Симфония странствующих артистов немилосердно драла человеческие уши; один мой приятель дожидался ее конца с флегматическим спокойствием, да господин в пальто судорожно сжимал себе подбородок.
Я уехал один, потому что Ф. В. почему-то решился пробыть долее обыкновенного.
Я еще не слыхал итальянской оперы. Рубини удалось мне слышать в концерте в Москве; но он не произвел на меня особенного впечатления.
Сезон наконец открылся; открылся, разумеется, «Лючиею»{262}, торжеством бергамского соловья{263}, как говорили, по крайней мере. Я не любил и не понимал итальянской музыки, еще менее видел толку в маэстро Донидзетти и даже в его chef d'oeuvre, в его «Лючии». Что мне за дело до этой сладенькой любви, до этого самоубийства самца от потери самки? Так, по крайней мере, я думал, потому что из Москвы привез с собою запас идей о человечестве, понятий о любви как о борьбе двух личностей…{264} Любить — значит враждовать, проклинать, мы не можем любить, потому что любить женщину стыдно, потому что есть иные интересы жизни, к которым человек должен быть привязан, — вот те квакерские убеждения, с которыми я приехал в Петербург. После, конечно, я добрался до той мысли, что любить нельзя потому только, что любить некого и нечего, что без хлеба и женщины для человечества нет интересов, — ну, да это после.
Я, однако, взял билет на «Лючию», потому что итальянская опера входила также в число социальных интересов. Волею рока и за недостатком больших финансов на ту пору я поместился в высшие сферы театра.
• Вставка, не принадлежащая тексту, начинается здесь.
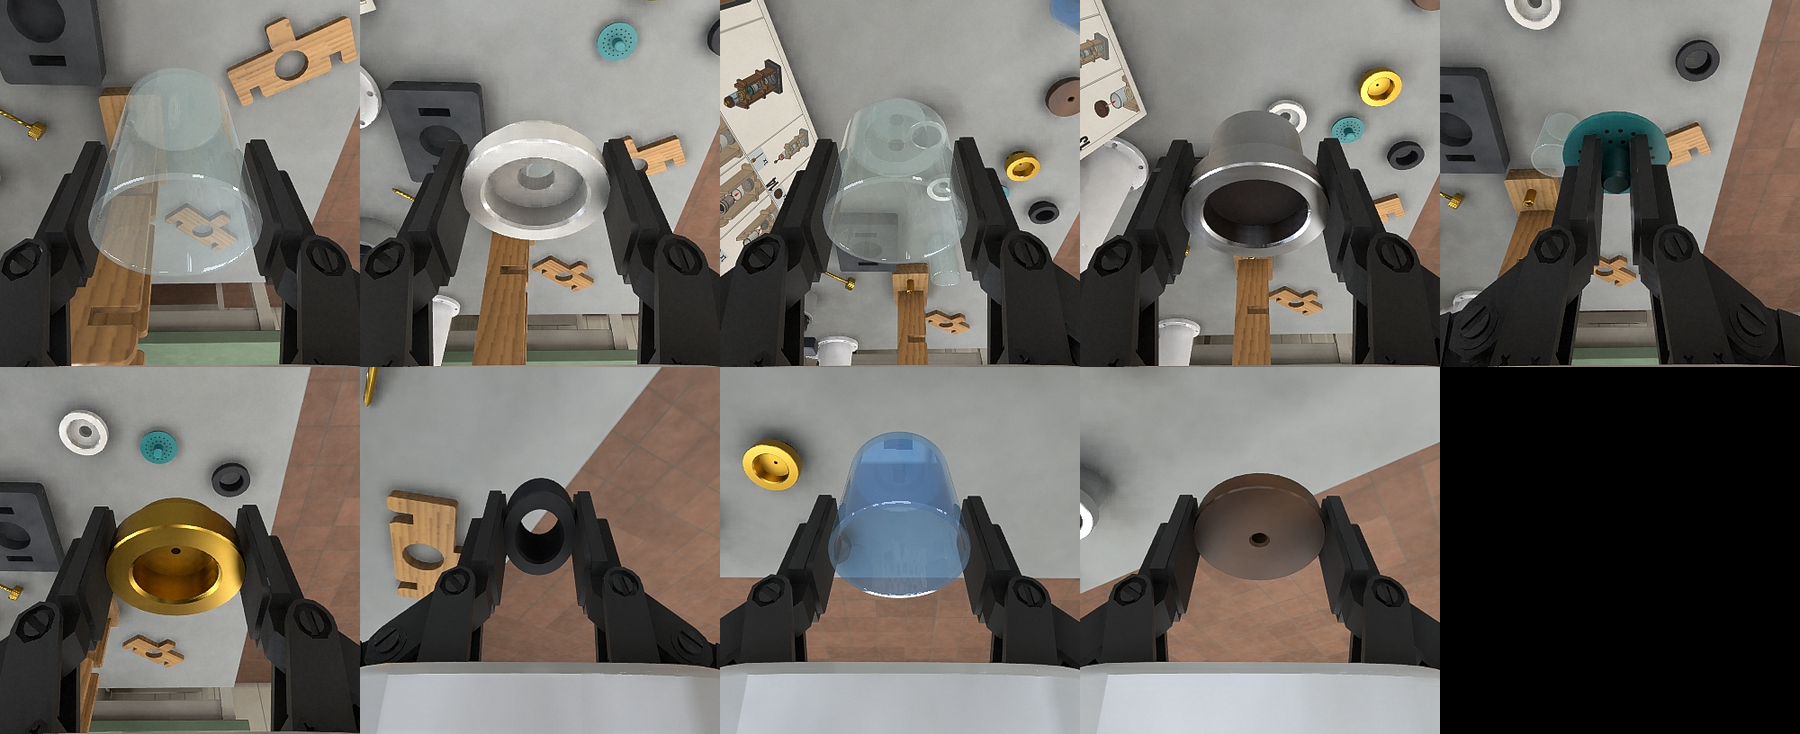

Народу было столько, что становилось душно, несмотря на то, что я поместился на очень выгодное место к самой балюстраде, потому что успел прийти за три четверти часа до поднятия занавеса. Ждать вообще чрезвычайно скучно, и я уже сильно досадовал на свой проклятый дилетантизм. И добро еще я забрался так рано для «Роберта»{265}, для этой исполинской трагедии, где дьявол — герой и жертва, а то для «Лючии», для бесцветного создания какого-то итальянского маэстро: что мне за дело до сумасбродного Равенсвуда, до его Лючии, до всей этой старинной шотландской баллады?
Внизу меня, на балконе, сидел опять господин в пальто, которого я встречал в одном доме и в островском трактире. Он часто привставал и оборачивался с нетерпением; его как будто что, как говорится, ломало или била неотвязная лихорадка. Бледные черты его были судорожно искажены.